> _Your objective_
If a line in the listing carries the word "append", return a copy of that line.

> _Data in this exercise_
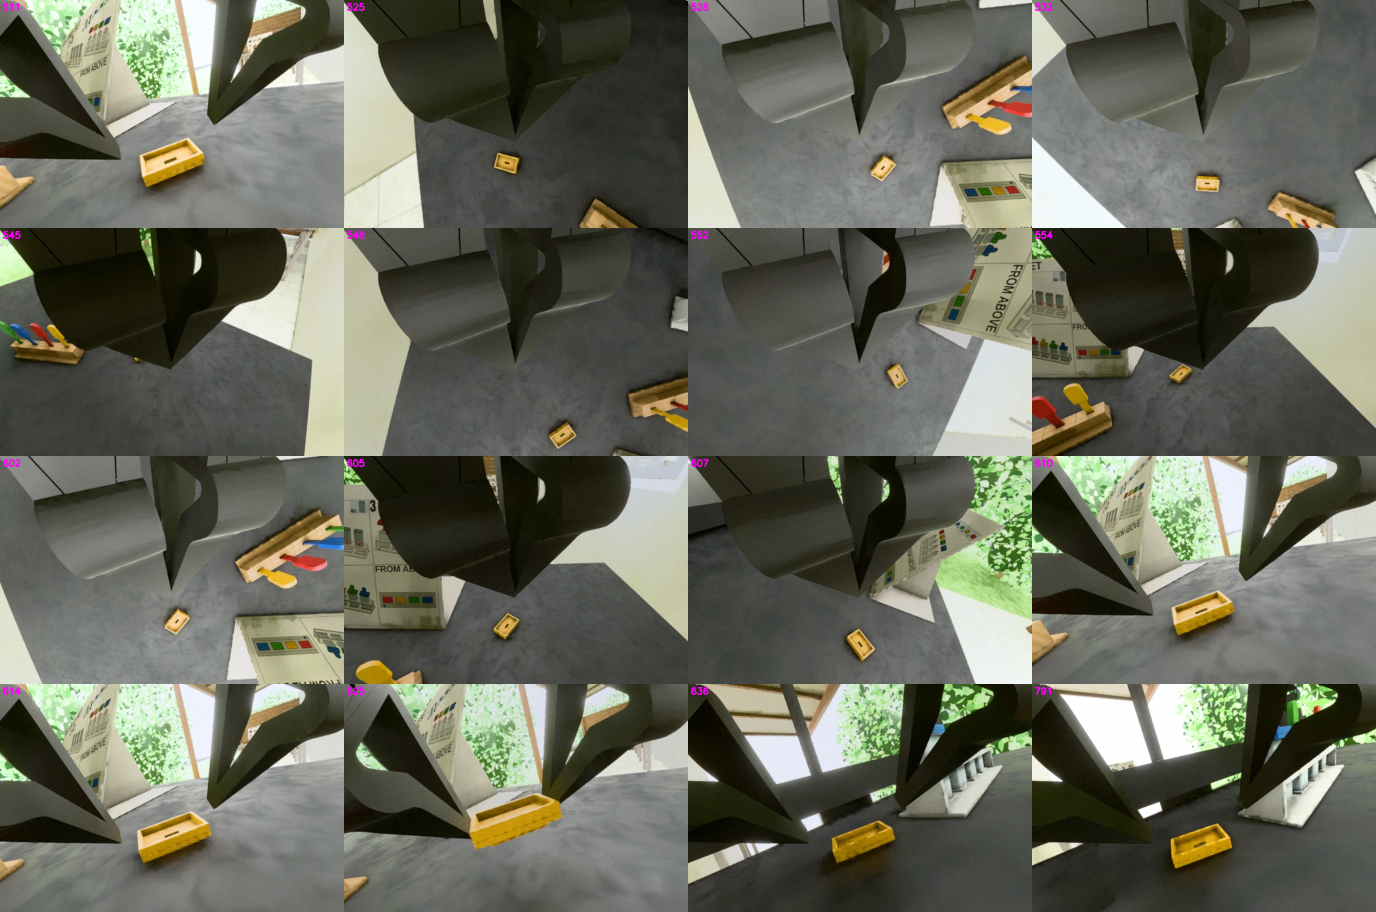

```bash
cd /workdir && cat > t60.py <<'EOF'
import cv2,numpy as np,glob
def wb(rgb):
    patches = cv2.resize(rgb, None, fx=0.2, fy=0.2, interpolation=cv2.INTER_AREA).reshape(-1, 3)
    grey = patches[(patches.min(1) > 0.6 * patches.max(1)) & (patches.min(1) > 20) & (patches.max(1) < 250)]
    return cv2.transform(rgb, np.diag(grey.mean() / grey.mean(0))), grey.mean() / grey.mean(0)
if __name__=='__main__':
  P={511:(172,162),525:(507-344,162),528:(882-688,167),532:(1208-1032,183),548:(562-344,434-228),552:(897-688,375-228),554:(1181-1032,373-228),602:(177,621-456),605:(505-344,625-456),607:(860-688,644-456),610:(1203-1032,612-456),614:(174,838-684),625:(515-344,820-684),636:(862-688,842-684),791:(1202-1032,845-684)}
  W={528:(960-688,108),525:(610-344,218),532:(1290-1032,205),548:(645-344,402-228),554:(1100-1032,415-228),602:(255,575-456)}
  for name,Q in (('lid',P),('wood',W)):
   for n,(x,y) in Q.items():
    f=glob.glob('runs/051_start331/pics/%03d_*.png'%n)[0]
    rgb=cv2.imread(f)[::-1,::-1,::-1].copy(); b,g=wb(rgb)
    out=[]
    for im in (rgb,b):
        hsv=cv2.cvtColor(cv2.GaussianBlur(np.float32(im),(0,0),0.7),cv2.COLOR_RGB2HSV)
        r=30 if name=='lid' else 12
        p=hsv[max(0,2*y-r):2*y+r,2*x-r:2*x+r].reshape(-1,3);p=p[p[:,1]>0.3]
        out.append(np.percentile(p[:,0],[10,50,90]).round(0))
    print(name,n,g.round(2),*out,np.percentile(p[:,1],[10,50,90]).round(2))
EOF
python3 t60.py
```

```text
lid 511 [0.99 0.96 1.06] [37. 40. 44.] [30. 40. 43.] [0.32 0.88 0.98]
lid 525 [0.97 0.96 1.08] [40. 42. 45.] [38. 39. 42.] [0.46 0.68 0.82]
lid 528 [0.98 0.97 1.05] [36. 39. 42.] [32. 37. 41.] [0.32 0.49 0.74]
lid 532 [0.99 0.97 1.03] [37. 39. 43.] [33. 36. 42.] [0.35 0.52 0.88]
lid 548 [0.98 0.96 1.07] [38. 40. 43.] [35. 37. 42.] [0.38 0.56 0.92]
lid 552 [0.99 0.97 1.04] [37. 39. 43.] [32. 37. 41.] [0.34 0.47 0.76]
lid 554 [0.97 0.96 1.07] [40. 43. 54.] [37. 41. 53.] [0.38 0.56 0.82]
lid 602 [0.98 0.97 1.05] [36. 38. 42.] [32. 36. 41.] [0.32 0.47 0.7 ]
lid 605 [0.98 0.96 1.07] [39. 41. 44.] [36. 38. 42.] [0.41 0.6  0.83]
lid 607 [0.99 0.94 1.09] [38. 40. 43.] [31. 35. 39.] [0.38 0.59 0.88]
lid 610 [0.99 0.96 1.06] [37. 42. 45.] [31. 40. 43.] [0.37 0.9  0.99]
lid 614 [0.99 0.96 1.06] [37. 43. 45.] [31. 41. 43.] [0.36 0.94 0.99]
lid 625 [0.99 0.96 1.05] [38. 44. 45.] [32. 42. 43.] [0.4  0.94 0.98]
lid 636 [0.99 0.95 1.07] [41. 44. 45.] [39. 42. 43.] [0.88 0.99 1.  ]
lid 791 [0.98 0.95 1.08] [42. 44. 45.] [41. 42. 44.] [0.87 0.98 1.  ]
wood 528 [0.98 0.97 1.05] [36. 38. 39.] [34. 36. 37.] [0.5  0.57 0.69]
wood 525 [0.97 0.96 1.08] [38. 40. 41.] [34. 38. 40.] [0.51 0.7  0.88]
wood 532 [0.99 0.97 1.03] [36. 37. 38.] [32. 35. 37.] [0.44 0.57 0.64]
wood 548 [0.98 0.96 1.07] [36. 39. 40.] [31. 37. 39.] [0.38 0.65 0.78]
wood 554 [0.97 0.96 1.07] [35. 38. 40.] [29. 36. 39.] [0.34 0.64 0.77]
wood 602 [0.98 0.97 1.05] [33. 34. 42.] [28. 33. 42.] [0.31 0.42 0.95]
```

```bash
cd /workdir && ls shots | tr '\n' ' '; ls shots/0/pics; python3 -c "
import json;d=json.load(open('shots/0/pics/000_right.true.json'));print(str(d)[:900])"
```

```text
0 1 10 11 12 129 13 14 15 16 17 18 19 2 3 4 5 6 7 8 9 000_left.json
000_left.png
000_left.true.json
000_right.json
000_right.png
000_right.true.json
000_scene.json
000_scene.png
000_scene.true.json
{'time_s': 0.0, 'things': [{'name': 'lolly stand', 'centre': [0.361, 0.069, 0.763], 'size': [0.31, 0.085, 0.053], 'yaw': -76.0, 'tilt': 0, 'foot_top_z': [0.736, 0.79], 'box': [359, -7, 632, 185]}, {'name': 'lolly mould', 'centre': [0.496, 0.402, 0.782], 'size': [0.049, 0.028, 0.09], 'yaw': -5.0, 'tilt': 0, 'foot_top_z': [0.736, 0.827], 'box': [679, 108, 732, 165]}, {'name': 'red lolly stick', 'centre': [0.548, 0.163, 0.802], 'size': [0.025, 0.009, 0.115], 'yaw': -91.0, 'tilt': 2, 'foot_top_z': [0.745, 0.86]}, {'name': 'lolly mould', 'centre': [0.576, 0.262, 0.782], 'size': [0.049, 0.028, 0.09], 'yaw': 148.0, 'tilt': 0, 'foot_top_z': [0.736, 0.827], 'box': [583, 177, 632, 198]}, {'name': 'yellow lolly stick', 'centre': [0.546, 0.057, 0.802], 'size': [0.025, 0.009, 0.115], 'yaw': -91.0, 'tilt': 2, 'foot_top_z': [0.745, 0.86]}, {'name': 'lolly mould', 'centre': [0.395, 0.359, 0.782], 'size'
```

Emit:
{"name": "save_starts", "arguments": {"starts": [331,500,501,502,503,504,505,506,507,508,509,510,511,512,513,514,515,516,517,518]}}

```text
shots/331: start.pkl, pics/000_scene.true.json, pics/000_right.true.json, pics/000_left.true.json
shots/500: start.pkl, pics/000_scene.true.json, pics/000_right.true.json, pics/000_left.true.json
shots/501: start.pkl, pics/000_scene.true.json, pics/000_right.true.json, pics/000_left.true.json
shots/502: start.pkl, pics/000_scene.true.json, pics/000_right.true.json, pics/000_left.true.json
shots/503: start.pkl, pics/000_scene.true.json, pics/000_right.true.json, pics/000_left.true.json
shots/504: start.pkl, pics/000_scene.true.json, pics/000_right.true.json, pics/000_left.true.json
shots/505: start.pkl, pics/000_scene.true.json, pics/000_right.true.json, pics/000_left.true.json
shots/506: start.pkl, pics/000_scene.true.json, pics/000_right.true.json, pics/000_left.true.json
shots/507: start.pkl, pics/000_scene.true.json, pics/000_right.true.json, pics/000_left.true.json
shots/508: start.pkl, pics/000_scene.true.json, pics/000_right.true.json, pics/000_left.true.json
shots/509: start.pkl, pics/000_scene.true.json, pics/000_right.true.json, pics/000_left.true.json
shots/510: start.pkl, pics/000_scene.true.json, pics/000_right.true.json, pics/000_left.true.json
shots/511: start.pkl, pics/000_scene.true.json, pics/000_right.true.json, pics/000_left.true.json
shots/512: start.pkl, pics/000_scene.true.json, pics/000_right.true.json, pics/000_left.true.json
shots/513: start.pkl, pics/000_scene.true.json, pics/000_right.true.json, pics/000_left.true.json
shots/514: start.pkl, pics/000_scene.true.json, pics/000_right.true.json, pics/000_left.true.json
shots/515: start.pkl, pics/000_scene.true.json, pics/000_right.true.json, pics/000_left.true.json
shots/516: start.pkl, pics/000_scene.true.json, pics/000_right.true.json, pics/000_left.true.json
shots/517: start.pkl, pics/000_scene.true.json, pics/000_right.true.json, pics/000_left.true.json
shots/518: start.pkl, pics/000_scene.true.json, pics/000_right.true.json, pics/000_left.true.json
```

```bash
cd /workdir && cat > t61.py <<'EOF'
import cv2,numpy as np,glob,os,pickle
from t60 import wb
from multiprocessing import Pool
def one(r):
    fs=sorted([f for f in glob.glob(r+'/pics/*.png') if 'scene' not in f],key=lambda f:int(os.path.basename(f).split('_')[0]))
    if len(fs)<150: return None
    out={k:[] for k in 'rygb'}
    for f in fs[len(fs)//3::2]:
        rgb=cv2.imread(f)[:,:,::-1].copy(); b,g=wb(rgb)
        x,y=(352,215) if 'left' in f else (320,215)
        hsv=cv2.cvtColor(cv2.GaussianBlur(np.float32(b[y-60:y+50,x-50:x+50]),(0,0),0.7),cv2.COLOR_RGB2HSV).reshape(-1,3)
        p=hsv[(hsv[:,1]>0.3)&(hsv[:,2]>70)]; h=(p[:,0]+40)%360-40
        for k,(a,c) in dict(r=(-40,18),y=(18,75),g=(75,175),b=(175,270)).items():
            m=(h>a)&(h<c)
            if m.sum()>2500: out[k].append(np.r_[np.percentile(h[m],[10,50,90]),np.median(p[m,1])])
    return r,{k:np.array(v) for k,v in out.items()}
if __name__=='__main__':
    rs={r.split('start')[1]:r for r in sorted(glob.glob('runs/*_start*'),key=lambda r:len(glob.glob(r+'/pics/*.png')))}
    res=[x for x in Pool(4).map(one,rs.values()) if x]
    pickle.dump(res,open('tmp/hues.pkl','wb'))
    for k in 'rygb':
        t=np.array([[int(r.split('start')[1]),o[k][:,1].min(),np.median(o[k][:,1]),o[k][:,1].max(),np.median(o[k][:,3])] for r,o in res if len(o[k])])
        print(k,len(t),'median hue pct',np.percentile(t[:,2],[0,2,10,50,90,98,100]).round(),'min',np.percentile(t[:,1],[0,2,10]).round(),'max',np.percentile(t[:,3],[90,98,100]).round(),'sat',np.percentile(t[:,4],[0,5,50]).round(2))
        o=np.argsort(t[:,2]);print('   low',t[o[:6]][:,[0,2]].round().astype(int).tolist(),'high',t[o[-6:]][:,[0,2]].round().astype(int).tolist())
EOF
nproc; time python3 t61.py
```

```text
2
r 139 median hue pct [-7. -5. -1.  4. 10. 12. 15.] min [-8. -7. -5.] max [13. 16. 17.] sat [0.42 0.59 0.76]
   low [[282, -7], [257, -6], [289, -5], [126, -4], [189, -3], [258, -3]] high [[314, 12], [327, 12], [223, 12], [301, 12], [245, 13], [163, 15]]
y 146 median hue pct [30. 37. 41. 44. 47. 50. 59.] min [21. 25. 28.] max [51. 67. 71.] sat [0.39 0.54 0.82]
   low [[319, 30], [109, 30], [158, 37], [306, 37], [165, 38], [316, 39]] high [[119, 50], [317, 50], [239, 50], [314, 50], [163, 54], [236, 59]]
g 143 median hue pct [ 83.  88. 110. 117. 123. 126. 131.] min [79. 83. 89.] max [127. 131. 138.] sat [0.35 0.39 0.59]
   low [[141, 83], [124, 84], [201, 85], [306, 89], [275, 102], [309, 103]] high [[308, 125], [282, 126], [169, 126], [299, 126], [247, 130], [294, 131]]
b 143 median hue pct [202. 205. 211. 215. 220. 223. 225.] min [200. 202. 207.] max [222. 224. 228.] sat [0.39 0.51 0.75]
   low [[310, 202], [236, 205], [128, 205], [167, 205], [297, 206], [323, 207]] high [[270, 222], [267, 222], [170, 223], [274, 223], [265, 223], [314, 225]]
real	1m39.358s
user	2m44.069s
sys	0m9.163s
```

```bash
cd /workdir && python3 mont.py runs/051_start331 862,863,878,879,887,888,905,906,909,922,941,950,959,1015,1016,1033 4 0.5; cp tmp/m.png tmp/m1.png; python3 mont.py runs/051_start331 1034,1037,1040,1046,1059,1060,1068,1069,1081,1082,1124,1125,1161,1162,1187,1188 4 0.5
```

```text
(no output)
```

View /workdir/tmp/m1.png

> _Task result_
        out.append(np.percentile(p[:,0],[10,50,90]).round(0))
            if m.sum()>2500: out[k].append(np.r_[np.percentile(h[m],[10,50,90]),np.median(p[m,1])])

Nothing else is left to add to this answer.